Pembalasan Untuk Suami Mati Palsu
Saat kabar kematian suami asuh itu datang, aku tidak menangis dan tidak buat keributan. Aku justru segera menarik kembali saham miliknya dan mengurus surat kematian.
Aku melakukan semua itu karena aku telah terlahir kembali.
Di kehidupan sebelumnya, ayah khawatirkan aku, putri keluarga terkaya akan menderita setelah menikah. Sehingga beliau memilihkan tiga orang suami asuh, lelaki yang sejak kecil dibesarkan untuk menjadi pendampingku.

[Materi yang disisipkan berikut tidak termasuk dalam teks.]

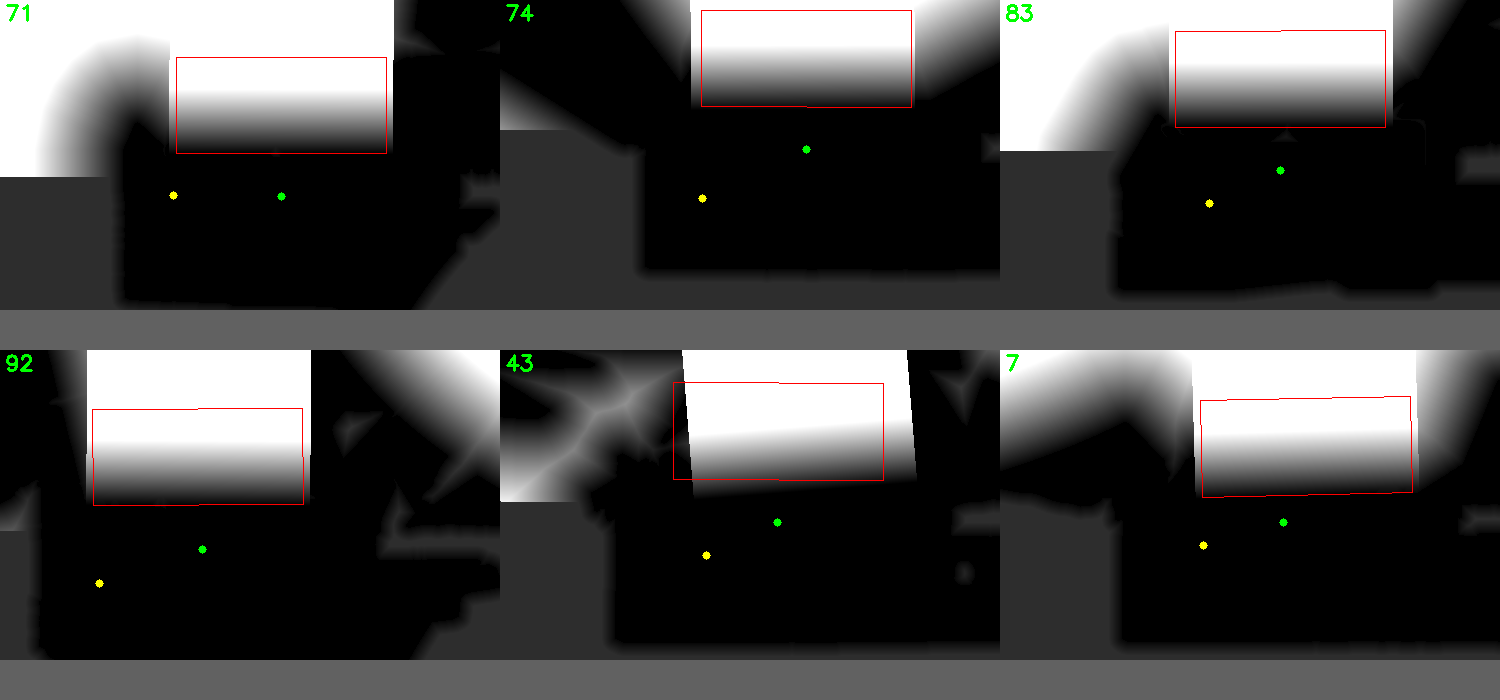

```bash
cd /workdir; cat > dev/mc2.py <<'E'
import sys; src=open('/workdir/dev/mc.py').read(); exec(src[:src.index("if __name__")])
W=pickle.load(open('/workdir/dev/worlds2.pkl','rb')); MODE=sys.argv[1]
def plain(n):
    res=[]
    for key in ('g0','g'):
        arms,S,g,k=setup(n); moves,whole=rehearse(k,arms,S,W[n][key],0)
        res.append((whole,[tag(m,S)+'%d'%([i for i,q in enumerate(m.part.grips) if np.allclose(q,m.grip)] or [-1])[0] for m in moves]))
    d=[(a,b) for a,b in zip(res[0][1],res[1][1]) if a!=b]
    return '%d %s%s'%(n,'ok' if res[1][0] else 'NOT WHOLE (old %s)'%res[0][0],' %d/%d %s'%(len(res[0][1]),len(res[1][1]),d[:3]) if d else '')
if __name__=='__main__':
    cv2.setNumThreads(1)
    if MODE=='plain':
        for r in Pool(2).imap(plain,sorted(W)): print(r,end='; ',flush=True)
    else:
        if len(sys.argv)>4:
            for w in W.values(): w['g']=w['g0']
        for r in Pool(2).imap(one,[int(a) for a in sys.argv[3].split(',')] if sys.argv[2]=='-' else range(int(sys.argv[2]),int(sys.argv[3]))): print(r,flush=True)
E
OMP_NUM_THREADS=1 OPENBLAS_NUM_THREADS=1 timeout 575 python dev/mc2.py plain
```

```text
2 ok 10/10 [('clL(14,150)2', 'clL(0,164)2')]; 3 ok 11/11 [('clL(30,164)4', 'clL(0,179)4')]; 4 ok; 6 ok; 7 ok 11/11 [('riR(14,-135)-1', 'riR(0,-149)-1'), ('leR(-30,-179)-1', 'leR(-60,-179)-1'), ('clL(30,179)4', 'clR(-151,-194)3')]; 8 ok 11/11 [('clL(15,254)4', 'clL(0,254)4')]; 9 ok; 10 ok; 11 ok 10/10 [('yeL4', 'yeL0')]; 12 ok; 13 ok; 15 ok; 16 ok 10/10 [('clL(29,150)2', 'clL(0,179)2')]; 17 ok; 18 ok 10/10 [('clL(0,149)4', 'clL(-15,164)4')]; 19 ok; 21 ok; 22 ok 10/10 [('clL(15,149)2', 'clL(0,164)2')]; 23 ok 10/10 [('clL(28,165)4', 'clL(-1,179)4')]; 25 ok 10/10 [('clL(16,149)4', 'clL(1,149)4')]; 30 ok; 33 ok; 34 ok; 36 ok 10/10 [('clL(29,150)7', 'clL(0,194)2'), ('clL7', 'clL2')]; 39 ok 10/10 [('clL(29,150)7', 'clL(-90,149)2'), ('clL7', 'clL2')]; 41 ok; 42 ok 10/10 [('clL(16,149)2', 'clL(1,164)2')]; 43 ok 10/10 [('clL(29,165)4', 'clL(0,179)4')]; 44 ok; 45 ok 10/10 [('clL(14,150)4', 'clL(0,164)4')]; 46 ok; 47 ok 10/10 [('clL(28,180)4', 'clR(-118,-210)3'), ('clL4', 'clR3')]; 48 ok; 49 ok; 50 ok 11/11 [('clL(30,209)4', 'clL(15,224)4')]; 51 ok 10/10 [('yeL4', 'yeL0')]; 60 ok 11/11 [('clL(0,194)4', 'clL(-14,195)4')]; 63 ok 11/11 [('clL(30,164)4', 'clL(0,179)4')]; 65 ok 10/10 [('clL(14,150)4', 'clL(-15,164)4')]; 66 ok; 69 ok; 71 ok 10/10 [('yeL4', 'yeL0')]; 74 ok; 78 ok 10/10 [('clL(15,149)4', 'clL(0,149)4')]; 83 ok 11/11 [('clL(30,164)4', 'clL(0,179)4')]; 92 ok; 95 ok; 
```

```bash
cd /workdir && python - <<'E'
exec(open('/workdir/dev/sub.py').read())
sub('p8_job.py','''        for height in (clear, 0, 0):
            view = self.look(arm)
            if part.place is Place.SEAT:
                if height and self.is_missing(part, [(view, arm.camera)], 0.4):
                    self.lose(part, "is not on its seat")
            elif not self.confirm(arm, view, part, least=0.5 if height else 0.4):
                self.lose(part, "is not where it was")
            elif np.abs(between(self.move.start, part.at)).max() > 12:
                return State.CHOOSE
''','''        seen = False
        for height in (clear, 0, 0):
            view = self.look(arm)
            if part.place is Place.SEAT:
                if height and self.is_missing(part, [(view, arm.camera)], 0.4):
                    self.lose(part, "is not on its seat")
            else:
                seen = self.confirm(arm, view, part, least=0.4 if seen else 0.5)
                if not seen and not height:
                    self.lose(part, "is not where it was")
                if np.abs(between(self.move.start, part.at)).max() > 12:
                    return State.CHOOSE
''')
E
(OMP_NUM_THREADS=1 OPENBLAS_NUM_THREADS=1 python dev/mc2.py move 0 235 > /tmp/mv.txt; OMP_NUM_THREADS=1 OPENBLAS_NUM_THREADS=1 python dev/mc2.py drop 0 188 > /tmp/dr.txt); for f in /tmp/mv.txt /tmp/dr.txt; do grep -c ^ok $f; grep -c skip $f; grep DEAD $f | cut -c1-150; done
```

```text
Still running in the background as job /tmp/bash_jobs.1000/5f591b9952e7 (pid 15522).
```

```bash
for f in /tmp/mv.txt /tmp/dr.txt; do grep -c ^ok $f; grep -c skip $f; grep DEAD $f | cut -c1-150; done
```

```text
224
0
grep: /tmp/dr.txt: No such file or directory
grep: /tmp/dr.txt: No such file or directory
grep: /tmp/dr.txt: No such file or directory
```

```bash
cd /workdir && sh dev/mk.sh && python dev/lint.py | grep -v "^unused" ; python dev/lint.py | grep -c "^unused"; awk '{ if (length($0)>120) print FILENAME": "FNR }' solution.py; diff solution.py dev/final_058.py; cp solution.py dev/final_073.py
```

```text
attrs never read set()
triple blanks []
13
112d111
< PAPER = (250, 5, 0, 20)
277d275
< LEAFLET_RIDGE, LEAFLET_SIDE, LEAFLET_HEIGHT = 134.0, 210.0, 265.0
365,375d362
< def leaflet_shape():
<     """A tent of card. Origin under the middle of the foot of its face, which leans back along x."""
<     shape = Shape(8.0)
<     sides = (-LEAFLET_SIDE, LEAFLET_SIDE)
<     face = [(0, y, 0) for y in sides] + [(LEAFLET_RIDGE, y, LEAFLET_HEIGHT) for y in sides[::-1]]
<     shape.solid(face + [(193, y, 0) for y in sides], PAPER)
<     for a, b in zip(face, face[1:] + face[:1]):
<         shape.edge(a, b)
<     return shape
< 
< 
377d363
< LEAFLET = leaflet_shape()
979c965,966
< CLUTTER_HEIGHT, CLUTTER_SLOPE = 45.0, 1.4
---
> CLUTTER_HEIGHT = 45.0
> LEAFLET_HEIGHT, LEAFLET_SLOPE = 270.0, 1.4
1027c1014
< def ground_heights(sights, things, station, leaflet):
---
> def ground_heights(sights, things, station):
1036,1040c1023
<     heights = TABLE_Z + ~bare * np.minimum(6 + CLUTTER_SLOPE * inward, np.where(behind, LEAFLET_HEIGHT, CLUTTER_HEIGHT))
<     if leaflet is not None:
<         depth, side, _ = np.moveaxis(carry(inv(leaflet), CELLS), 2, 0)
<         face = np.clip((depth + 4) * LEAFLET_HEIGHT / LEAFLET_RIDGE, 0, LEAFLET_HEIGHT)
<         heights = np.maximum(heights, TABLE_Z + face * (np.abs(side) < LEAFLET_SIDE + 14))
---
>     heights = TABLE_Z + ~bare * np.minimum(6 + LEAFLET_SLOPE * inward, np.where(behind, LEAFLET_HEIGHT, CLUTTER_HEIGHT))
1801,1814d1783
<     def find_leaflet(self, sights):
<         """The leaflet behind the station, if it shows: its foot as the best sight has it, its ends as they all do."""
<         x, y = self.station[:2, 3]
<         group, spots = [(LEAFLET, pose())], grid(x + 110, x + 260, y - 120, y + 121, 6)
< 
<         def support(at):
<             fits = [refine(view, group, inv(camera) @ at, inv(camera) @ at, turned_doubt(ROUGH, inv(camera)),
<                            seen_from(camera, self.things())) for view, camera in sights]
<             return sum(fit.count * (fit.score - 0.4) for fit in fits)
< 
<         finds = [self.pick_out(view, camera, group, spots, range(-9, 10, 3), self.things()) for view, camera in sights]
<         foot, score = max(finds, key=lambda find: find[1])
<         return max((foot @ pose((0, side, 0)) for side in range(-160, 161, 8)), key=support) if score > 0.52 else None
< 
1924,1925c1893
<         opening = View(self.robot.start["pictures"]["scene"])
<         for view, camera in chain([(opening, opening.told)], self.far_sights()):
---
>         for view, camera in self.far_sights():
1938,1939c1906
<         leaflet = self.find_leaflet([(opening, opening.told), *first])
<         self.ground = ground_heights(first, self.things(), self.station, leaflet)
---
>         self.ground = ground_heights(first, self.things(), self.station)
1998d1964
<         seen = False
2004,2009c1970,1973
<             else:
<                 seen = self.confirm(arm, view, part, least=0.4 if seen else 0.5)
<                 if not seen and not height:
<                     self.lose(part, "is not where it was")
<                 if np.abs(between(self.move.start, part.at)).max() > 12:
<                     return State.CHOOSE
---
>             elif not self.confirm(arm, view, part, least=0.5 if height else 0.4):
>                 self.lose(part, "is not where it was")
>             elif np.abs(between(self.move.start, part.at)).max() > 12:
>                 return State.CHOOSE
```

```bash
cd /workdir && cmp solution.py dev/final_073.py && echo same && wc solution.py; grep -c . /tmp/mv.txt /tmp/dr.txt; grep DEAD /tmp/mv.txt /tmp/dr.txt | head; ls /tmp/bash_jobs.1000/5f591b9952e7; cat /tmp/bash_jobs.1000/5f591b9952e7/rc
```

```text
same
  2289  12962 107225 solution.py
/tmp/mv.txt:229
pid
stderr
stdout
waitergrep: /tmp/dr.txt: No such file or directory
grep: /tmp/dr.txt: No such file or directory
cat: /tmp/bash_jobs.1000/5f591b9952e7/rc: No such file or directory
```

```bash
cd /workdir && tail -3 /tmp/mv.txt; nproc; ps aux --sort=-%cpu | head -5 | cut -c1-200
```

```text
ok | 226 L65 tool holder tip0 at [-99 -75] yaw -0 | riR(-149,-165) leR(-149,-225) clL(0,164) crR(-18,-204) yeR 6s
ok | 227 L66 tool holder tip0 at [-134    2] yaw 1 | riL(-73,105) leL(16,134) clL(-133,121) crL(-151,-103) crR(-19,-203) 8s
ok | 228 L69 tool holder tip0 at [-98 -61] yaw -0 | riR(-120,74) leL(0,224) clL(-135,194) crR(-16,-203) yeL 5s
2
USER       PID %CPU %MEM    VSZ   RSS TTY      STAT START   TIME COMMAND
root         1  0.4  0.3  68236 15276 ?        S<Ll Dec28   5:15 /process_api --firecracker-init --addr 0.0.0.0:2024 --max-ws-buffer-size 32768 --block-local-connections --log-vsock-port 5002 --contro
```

Dari ketiganya, aku memilih Kevin yang paling menonjol untuk jadi suamiku, tetapi baru tiga hari setelah pernikahan, dia tiba-tiba meninggal mendadak.
Dalam kesedihan, atas bujukan dua orang lainnya, aku memadamkan niat untuk menikah lagi dan menjalani hidup sebagai janda hingga akhir hayat.
Namun, pada usia 80 tahun, ketika aku kembali ke Provens, tempat kenangan cinta kami, aku justru melihat Kevin yang telah mati 60 tahun lalu.
Dia hidup bersama pengasuhku yang dulu menghilang, dikelilingi anak dan cucu dan menikmati kehidupan yang begitu bahagia.
Aku menyadari telah ditipu seumur hidupku. Amarah membuat pandanganku menggelap, lalu aku meninggal akibat pendarahan otak.
Ketika kembali membuka mata, aku mendapati diriku telah kembali ke hari saat kabar kematiannya pertama kali datang.
Aku ingin melihat sendiri bagaimana seorang mayat tanpa nama dan identitas bisa terus hidup.